Esta semana he terminado un diplomado que dictaba sobre servicio al cliente. El tema con el que terminé el diplomado (aunque los asistentes sabrán que hablé de él todo el tiempo) era comunicación. El tema me apasiona por lo complicado, por la forma en que interpretamos, en que cada vez nos volvemos más sordos y más ciegos. A la manera de Saramago: "Ciegos que, viendo, no ven..." Me apasiona la forma que tenemos de decidir sin preguntar, sin averiguar qué pensará el otro de lo que dice, o que dirá, o por qué dice lo que dice. Simplemente nos limitamos a juzgar...
Especialmente me resulta apasionante el estudio sobre aquellos lenguajes no verbales que forman parte de (que son) el mensaje. He hablado, por supuesto, de los planteamientos de
Edwart T. Hall en cuanto a la distancia interpersonal. Apasionante discusión. He hablado (y quisiera creer que he comunicado) sobre los planteamientos que resume Flora Davis en la comunicación no verbal, sobre quienes dicen que el tono de la voz que es más importante que lo que dice la palabra. Quisiera, porque me pide el alma a gritos, hablar de aquello que las personas con quienes hablo no quieren preguntar, pero no lo haré, porque existe un tema del que no hablé en el diplomado que dicté...

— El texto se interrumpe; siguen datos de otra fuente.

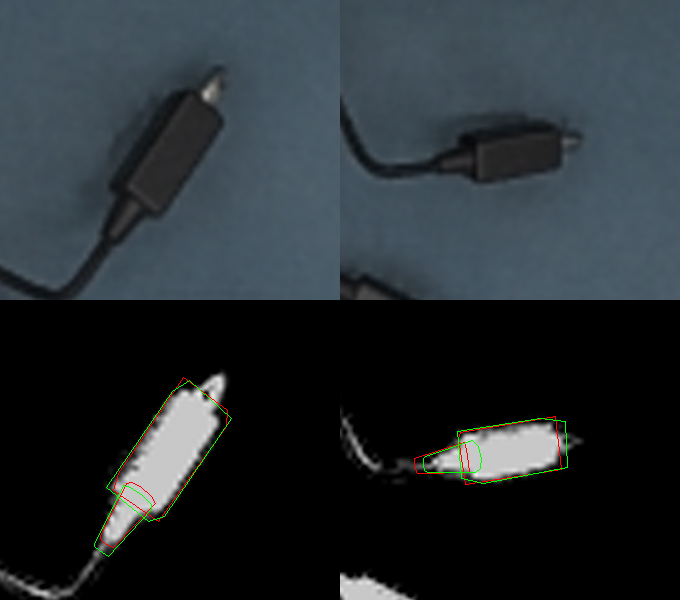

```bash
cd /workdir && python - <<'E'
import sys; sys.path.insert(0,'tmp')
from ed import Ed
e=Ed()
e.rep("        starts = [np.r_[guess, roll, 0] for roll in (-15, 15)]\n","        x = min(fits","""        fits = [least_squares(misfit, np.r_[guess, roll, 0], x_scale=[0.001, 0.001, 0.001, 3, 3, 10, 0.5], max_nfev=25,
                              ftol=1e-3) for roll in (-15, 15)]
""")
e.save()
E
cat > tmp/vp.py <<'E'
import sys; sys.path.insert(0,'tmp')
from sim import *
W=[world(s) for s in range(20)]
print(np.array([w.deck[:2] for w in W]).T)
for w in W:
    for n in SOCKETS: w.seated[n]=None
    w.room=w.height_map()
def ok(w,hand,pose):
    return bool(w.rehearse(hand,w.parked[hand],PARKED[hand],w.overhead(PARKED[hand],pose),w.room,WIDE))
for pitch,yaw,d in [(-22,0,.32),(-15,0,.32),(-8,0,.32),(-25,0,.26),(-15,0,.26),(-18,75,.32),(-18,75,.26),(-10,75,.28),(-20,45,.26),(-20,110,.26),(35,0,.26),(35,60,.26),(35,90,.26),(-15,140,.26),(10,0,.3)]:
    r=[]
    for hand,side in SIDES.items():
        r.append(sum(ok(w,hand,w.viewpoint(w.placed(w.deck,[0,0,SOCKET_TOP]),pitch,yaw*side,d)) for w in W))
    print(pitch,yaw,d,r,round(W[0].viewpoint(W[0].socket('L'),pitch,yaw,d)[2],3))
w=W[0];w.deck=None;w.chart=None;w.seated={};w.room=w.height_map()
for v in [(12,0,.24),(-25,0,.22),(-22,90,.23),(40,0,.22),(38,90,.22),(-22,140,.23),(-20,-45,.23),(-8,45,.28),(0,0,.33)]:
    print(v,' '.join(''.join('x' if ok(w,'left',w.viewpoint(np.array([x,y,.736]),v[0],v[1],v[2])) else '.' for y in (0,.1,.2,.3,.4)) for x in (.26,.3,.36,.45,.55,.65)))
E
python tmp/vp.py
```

No hablé del “hambre de piel” que vivimos. No hablé del tacto y de la necesidad desesperada que sentimos por tocar, aunque la cultura se oponga a afirmar que tenemos piel. Así pues, para no quedar pendiente del tacto uso estas soledades para decir. Y comienzo con una frase que no es propia y que me parece tan hermosa como dolorosa (¿Quién dijo que no puede doler la hermosura?). Dice:
“La impersonalidad de la vida en nuestro mundo moderno se ha vuelto tan acusada que hemos producido, en efecto, una nueva raza de Intocables. Nos hemos vuelto extraños unos para con otros, no sólo evitando sino defendiéndonos activamente de todas las formas de contacto físico “innecesario”.” MONTAGU, A., MATSON, F.: El contacto humano.
Me ha generado dolor hablar de aquellos intocables que ahora deambulan por las calles en las noches. De tantos y tantos que no quieren tocar ni que los toquen, y de aquellos que siempre lo queremos pero que nuestra cultura nos lo impide, de aquellos que tememos a la piel que cuando tocan se enciende y arde, a la que refresca.
Y me ha generado placer encontrar o simplemente pensar en el origami como arte del tacto. He dicho desde hace mucho tiempo palabras robadas de Yoshizawa “el papel es otra piel”. Digo también que perderse en la piel de una mujer es la mejor comparación con el acto de acariciar una hoja. Arte de amantes es el plegar, arte de caricias. Me pregunto también si resultará entonces que para ser buen plegador habrá que ser buen amante. Si para ser buen artista habrá que saber de piel. Caballero amó la piel de cientos de hombres para que sus dibujos fueran lo que son. Modigliani amó la piel de cien mujeres y Picasso la de mil, Rodìn amó la piel de sus amantes tanto como para lograr llegar a su beso.
Observamos en los origamistas ese hambre de piel que se evidencia en sus manos al rozarse, o en ese deseo que tienen de tocar, de permitir que las cosas entren por la piel. De hecho, comparto y creo en ese principio fundamental de que las cosas entran por la piel y no solo por los ojos.
Vivimos la pasión de tocar, de acariciar, de sentir. Ojalá pudieramos simplemente reconocerlo y aceptarlo. Ojalá, después de aceptarlo, pudieramos dedicarnos a aquello que nos pide el alma a gritos: tocar.
Un abrazo (y una caricia) a todos los que lean.